ROMA All’interno di Ama c’è un numero abnorme di dipendenti che si dichiara “inidoneo” alle mansioni originariamente assegnate, in particolare per quanto riguarda la raccolta dei rifiuti. Lo ha detto ieri lo stesso amministratore unico della partecipata, Stefano Zaghis, ascoltato in commissione capitolina Ambiente.

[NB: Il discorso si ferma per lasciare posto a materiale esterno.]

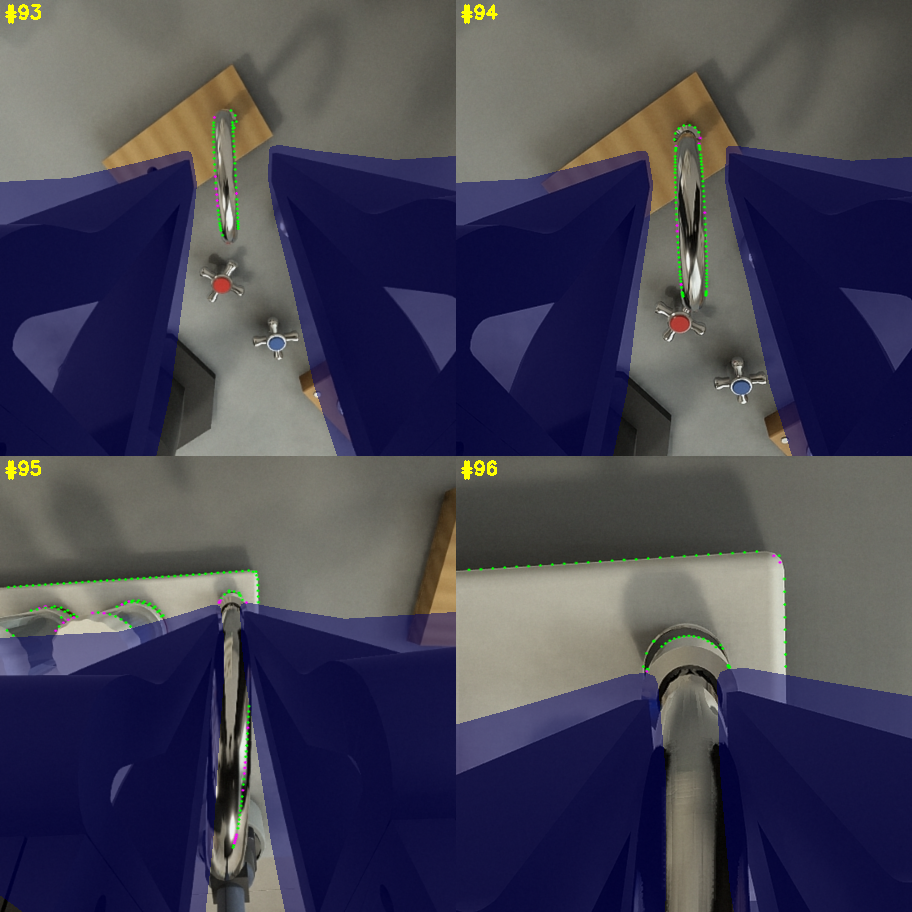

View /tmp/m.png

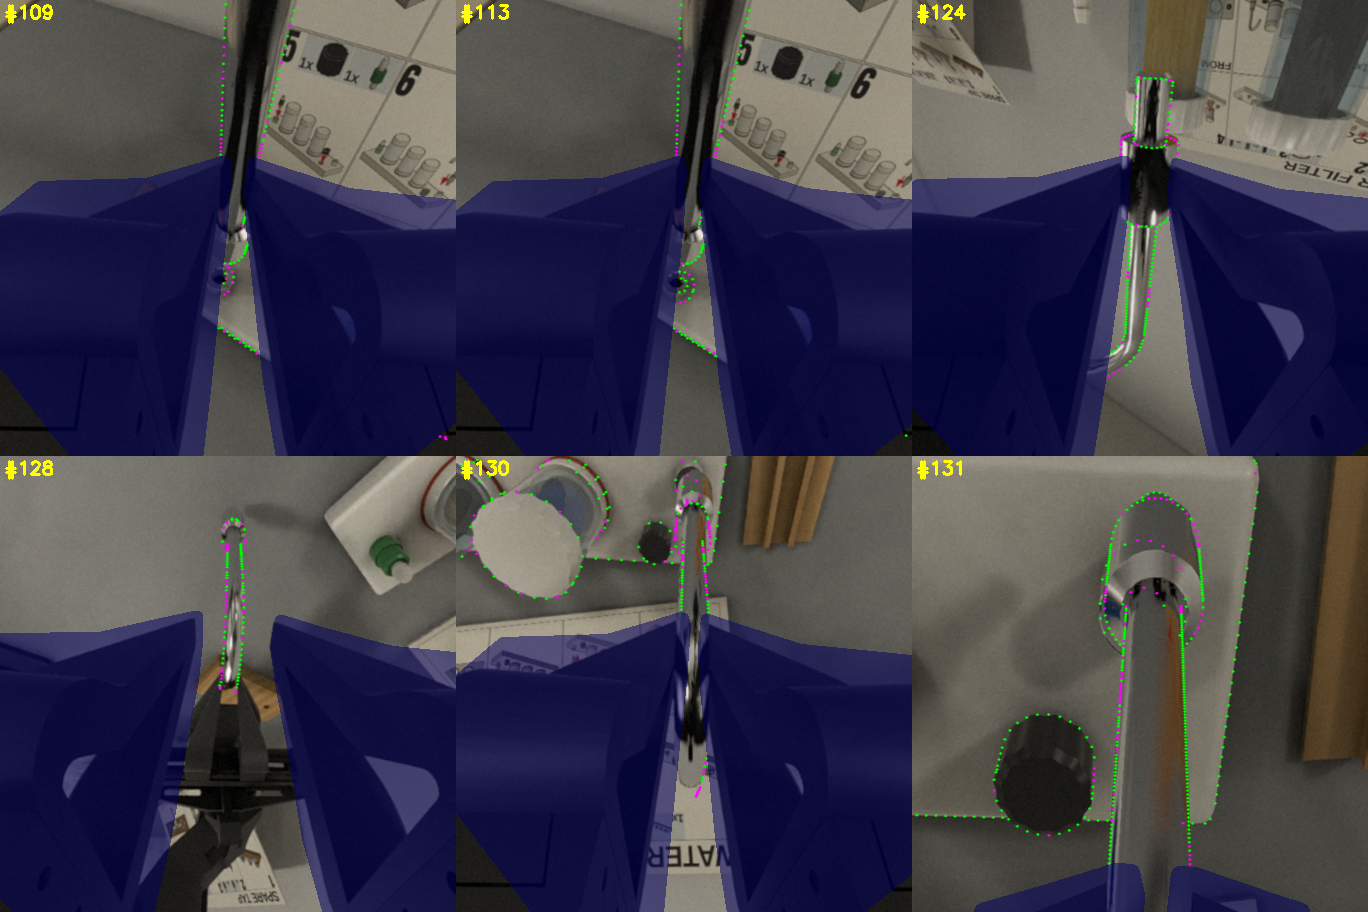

«Abbiamo attenzionato le Asl perché c’è un grosso disallineamento tra la realtà di Roma e quelle nel resto d’Italia: la media degli inidonei nelle aziende dei rifiuti nazionali è del 17%. in Ama la percentuale è al 32% e questo non va bene, non si può lavorare così», ha spiegato Zaghis per poi aggiungere: «Intanto metteremo il 20% degli inidonei alle mansioni più pesanti con scopa e paletta leggere come operatori ecologici di quartiere». Sul totale di 6.128 dipendenti operativi, al 31 dicembre 2019 in Ama ci sono 4.235 idonei alle mansioni, 86 inidonei permanenti, 167 inidonei temporanei, 402 inidonei parziali permanenti, 1.233 inidonei parziali temporanei.

Il manager di Ama ha poi parlato di cifre, riferendosi al bilancio consuntivo del 2017, ancora da approvare: «Mandiamo tutto ai revisori dei conti e al collegio sindacale il 6 febbraio, poi quando ci gireranno i loro pareri invieremo tutto a Roma Capitale». Il bilancio potrebbe quindi essere approvato dall'assemblea dei soci entro metà marzo.